Er beugte sich vor und sah ihr durchdringend in die Augen. „Weil er es auf dich abgesehen hat.“

„Mich?“ Die Flut an Informationen, die auf sie einstürmte, überforderte sie.

„Ja, du und Marley habt ihn entdeckt. Er weiß das. Du bist eine Gefahr für ihn.“

„Aber du weißt es doch auch!“

„Ja. Deshalb verschwinden wir jetzt von hier und berichten den Verantwortlichen draußen alles.“

„Aber -“

Er schüttelte den Kopf mit einem Ausdruck, der keine weitere Widerrede zuließ, fasste sie an der Hand und zog sie hinter sich her aus dem Zimmer.

Die Gänge waren dunkel und verlassen, die Neonlichter waren nicht eingeschaltet. Nur die Kameras leuchteten wie immer still aus der Dunkelheit, der rote Schein der Lämpchen verbreitete ein schwaches Licht. Heute kamen sie Rose besonders beängstigend vor. Jedes Licht schien zu sagen „Ich sehe dich.“ Mit eingezogenem Kopf folgte sie Carter.

Die Stille war fast unerträglich; das einzige Geräusch waren ihre leichten Schritte auf dem Boden, ihre flachen, hastigen Atemzüge und das ferne Rauschen der Belüftungsanlage. Sonst war alles ruhig. Rose wunderte sich, warum man aus den Zimmern nichts hörte. Vermutlich schliefen die meisten oder saßen mit einem ähnlichen Gottvertrauen, das sie eben noch gehabt hatte, in ihren Räumen und warteten auf die Menschen, die für sie verantwortlich waren. Auf einmal taten ihr ihre Kollegen leid und sie wünschte, sie könnte ihnen erklären was gerade vorging.
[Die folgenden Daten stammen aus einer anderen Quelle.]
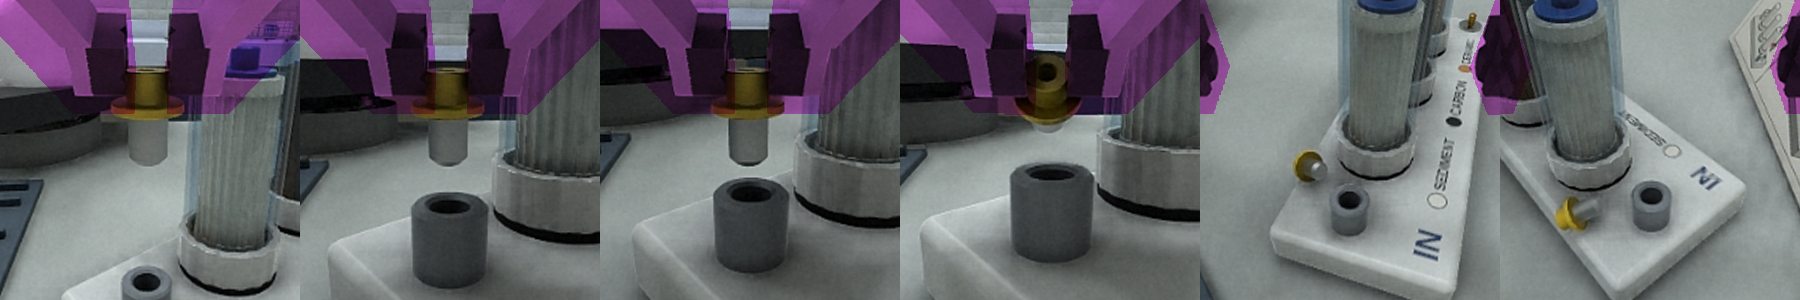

Sie waren am Ende des Wohntraktes angelangt und Carter stieß die gläserne Tür auf, die in den Zwischenraum mit dem Aufzug und dahinter mehreren Aufenthaltsräumen führte. Anstatt den Aufzug zu nehmen ging er jedoch durch die Räume durch und zog seine Karte durch den Schlitz, der zu den Büroräumen führte. Rose blieb abrupt stehen.

„In diesen Bereich dürfen wir nicht.“

„Glaubst du im Ernst, dass das jetzt noch eine Rolle spielt?“

Erschrocken zuckte sie zurück und ließ seine Hand los. „Natürlich! Nachdem sie Steve geschnappt haben, werden wir hier schließlich weiterarbeiten.“

„Ja und?“, fragte er barsch.

„Wenn die jetzt sehen, dass wir uns nicht an die Vorschriften halten, werden sie ...“

Er fuhr herum und packte sie an den Schultern. In seinen Augen lag ein fanatisches Glitzern. „Da oben im Turm ist niemand!“, fauchte er. „Es gibt da niemanden, der dich beobachten könnte!“

Ohne sich länger damit aufzuhalten packte er sie wieder am Handgelenk und zog sie durch die Tür, die sich inzwischen geöffnet hatte.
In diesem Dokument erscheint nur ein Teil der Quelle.